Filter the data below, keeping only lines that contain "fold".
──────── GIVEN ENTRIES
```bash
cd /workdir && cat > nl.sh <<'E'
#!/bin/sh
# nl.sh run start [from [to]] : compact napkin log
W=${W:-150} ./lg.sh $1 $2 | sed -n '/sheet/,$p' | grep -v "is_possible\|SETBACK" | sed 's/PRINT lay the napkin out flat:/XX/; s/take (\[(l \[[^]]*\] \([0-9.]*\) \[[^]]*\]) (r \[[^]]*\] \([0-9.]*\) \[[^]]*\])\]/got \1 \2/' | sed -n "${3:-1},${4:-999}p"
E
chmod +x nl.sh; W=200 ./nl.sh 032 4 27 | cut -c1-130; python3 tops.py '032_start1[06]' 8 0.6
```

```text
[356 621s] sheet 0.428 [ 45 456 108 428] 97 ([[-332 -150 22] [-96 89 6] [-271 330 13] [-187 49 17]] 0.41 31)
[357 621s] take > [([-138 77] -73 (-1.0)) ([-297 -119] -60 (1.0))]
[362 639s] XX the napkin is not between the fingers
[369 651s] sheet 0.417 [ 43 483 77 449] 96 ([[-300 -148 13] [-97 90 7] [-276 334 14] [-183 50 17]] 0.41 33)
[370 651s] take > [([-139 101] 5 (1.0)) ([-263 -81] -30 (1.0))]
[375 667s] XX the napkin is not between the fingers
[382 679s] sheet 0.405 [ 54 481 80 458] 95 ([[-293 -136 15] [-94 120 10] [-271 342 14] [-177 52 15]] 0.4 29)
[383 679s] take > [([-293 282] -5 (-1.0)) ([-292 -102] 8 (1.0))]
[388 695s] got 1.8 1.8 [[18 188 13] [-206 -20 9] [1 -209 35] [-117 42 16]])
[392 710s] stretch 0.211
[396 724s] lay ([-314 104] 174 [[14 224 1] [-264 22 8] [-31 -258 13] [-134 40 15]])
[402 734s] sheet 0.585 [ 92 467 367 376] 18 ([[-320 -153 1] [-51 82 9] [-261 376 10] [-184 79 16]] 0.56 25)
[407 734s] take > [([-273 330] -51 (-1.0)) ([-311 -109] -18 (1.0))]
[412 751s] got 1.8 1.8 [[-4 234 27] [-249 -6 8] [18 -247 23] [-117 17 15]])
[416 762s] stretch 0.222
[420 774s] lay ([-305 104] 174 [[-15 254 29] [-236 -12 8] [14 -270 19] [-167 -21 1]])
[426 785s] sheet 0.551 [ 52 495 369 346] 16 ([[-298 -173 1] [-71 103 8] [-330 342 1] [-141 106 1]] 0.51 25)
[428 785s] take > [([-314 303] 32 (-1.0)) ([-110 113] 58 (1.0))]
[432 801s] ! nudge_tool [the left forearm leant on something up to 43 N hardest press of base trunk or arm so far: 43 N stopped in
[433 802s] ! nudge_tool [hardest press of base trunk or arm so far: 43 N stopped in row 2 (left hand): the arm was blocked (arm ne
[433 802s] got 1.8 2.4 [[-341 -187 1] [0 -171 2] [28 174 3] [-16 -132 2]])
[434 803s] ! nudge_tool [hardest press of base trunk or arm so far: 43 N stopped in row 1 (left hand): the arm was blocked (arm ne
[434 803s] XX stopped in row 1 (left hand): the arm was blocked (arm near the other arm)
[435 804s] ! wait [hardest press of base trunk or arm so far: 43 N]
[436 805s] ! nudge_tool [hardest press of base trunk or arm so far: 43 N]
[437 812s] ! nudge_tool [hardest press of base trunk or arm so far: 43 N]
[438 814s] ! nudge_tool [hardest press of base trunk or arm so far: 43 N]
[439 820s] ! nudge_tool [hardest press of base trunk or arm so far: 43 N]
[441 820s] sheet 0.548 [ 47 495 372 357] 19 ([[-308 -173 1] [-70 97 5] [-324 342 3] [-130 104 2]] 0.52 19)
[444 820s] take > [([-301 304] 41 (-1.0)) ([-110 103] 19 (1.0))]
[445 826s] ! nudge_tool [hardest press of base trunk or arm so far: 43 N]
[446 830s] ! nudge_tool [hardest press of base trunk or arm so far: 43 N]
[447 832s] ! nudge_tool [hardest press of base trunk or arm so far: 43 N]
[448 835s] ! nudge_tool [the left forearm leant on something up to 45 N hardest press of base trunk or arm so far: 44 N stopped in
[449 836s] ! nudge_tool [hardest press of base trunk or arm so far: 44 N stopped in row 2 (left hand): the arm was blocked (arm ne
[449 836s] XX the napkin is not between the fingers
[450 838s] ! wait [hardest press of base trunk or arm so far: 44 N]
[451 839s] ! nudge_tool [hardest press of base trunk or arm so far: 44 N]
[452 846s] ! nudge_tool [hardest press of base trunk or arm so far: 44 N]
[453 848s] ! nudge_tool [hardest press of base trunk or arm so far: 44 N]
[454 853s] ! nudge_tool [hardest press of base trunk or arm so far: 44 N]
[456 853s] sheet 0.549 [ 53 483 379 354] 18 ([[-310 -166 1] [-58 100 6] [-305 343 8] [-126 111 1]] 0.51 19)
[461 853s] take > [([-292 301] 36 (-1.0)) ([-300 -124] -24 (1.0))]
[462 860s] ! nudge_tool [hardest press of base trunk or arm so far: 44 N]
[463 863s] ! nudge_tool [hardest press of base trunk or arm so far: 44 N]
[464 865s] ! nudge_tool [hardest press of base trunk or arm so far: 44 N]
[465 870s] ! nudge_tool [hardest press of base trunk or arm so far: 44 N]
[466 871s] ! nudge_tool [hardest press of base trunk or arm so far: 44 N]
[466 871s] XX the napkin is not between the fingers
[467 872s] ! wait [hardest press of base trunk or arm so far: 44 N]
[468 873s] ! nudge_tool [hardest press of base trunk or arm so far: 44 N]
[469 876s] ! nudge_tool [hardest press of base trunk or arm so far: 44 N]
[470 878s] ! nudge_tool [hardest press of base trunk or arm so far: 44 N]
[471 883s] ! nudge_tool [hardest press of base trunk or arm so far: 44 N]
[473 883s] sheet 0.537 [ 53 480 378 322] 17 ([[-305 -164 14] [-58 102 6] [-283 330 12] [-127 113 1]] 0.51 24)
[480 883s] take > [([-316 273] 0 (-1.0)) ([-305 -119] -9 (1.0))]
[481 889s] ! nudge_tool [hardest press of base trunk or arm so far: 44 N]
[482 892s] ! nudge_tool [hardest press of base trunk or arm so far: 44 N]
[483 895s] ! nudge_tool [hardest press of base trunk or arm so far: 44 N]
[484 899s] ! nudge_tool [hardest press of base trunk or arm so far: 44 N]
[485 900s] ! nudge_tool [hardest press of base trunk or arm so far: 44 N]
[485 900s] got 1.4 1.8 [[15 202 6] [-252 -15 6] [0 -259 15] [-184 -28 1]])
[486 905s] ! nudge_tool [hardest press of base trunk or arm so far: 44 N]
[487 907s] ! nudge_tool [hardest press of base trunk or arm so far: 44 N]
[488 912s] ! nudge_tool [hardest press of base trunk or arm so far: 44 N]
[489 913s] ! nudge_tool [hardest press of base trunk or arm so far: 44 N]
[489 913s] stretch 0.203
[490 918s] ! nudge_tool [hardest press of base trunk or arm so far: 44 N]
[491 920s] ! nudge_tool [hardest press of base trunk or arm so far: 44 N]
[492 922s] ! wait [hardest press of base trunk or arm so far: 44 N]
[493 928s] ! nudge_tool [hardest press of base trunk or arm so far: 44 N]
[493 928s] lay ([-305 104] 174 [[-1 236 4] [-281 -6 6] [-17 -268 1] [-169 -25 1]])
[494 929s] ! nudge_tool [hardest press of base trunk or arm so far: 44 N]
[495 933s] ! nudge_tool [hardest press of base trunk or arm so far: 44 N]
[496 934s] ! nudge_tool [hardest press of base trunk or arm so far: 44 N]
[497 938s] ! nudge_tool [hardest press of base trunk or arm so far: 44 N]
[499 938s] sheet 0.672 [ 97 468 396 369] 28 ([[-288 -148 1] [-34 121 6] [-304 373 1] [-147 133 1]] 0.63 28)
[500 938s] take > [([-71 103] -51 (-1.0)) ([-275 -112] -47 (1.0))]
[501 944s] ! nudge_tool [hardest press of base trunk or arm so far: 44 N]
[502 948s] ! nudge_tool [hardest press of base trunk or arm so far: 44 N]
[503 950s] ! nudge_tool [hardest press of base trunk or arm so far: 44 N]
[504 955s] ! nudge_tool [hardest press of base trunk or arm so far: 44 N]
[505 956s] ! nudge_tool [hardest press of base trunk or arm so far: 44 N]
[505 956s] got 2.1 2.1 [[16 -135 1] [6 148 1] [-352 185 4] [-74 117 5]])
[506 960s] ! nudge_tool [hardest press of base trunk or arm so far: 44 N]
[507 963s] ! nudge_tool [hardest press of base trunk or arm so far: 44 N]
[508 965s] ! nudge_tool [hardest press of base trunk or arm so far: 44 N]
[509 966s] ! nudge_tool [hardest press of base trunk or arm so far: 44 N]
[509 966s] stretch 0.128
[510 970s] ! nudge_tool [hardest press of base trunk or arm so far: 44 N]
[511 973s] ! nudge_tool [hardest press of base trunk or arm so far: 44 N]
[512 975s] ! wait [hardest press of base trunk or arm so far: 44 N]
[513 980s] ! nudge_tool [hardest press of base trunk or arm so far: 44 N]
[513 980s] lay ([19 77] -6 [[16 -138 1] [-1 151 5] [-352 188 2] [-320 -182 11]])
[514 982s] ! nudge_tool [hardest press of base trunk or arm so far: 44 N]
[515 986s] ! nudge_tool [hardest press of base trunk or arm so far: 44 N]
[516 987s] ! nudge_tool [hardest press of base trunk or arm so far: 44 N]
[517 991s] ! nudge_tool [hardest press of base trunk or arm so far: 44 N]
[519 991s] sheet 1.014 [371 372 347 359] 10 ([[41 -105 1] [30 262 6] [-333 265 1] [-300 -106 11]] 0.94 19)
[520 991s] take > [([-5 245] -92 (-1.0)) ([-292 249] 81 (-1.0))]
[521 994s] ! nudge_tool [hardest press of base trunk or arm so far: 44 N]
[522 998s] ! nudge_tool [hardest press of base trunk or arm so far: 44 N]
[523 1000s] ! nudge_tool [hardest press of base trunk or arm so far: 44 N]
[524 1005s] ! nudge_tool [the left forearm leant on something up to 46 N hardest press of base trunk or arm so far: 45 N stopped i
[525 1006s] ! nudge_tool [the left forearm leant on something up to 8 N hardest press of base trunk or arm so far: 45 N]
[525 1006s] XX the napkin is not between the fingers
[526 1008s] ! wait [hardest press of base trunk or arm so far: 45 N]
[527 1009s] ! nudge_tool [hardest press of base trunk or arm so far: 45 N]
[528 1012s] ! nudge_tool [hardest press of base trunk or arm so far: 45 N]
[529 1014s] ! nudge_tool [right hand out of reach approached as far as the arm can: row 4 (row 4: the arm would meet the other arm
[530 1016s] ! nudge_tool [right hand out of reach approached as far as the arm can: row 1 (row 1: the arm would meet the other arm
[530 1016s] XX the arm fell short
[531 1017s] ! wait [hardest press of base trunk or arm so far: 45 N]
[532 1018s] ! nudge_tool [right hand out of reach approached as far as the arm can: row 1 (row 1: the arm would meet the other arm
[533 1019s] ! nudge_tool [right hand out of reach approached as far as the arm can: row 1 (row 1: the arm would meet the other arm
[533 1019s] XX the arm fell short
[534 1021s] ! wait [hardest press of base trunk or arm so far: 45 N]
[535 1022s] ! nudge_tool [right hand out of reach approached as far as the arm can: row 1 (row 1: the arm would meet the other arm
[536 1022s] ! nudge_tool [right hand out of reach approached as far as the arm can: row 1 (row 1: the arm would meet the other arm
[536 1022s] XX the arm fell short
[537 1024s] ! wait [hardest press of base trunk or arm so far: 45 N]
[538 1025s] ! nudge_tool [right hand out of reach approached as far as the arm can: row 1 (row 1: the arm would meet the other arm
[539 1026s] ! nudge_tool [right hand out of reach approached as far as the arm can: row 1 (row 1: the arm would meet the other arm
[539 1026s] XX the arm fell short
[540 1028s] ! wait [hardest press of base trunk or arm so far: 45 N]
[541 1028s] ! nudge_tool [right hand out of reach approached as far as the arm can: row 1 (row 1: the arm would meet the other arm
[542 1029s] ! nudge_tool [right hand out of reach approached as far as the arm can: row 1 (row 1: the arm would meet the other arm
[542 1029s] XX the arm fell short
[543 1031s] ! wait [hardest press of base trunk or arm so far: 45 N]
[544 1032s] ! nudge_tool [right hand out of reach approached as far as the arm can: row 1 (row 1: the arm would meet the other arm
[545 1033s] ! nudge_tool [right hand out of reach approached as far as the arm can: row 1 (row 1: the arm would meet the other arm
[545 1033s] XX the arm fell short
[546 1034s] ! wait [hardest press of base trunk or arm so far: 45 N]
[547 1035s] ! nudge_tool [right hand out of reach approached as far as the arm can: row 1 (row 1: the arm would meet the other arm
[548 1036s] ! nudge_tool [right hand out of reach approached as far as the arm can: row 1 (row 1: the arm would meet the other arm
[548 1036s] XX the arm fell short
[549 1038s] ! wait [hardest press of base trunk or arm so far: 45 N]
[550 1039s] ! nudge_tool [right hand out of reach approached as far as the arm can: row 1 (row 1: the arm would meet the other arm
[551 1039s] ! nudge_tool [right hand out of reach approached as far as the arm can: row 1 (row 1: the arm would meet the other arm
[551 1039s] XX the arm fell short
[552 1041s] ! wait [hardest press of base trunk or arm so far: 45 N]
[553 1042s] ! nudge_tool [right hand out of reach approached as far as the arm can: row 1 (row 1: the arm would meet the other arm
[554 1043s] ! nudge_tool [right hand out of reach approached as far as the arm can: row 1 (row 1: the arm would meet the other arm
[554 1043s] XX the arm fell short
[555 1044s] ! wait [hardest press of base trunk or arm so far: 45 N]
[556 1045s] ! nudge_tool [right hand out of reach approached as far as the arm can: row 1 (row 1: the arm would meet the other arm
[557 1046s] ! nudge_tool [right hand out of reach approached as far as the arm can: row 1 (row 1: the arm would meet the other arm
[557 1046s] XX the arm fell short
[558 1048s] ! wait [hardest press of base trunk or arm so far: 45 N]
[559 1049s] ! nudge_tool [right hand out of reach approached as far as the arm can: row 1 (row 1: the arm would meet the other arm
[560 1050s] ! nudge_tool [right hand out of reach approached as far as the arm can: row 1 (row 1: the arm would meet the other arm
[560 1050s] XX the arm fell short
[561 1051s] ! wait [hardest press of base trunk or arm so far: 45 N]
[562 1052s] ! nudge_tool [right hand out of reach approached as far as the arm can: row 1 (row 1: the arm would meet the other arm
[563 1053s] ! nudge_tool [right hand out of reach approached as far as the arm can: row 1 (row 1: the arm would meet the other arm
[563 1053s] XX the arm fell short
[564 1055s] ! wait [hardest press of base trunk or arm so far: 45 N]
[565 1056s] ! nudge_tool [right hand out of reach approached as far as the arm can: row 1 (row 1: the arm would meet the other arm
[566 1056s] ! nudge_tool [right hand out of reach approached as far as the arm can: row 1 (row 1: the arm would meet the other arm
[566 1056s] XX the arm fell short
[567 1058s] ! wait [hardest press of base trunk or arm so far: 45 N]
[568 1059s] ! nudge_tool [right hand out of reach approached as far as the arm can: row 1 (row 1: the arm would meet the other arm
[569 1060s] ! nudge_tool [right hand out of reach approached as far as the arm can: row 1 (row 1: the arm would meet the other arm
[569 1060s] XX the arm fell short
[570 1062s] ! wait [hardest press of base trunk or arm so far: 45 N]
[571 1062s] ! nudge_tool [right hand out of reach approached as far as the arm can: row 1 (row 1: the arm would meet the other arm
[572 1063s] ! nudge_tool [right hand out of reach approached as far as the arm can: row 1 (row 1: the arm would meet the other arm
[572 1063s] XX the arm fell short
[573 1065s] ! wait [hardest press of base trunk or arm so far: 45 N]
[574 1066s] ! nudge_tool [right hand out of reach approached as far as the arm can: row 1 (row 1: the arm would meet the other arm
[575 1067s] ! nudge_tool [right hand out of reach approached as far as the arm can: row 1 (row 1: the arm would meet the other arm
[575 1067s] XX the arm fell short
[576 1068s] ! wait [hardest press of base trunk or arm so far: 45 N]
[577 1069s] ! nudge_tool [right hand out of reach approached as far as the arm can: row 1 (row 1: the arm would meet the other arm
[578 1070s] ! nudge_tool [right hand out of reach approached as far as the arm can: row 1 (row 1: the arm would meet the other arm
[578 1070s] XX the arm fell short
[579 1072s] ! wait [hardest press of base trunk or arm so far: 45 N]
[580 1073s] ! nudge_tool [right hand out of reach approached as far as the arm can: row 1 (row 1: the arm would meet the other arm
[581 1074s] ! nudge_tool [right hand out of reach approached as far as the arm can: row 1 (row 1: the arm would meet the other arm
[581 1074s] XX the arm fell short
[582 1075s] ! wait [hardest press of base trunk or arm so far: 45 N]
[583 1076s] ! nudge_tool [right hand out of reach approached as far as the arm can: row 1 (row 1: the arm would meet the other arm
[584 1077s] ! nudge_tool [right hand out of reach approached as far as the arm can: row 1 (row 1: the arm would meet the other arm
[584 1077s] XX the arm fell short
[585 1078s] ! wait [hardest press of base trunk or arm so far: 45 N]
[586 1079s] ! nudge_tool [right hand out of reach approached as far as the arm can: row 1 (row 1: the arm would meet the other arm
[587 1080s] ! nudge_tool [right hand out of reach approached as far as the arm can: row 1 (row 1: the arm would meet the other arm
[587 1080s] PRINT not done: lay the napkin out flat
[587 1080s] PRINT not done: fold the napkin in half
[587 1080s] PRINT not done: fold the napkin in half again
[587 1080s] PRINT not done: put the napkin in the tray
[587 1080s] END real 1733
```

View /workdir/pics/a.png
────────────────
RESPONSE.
[587 1080s] PRINT not done: fold the napkin in half
[587 1080s] PRINT not done: fold the napkin in half again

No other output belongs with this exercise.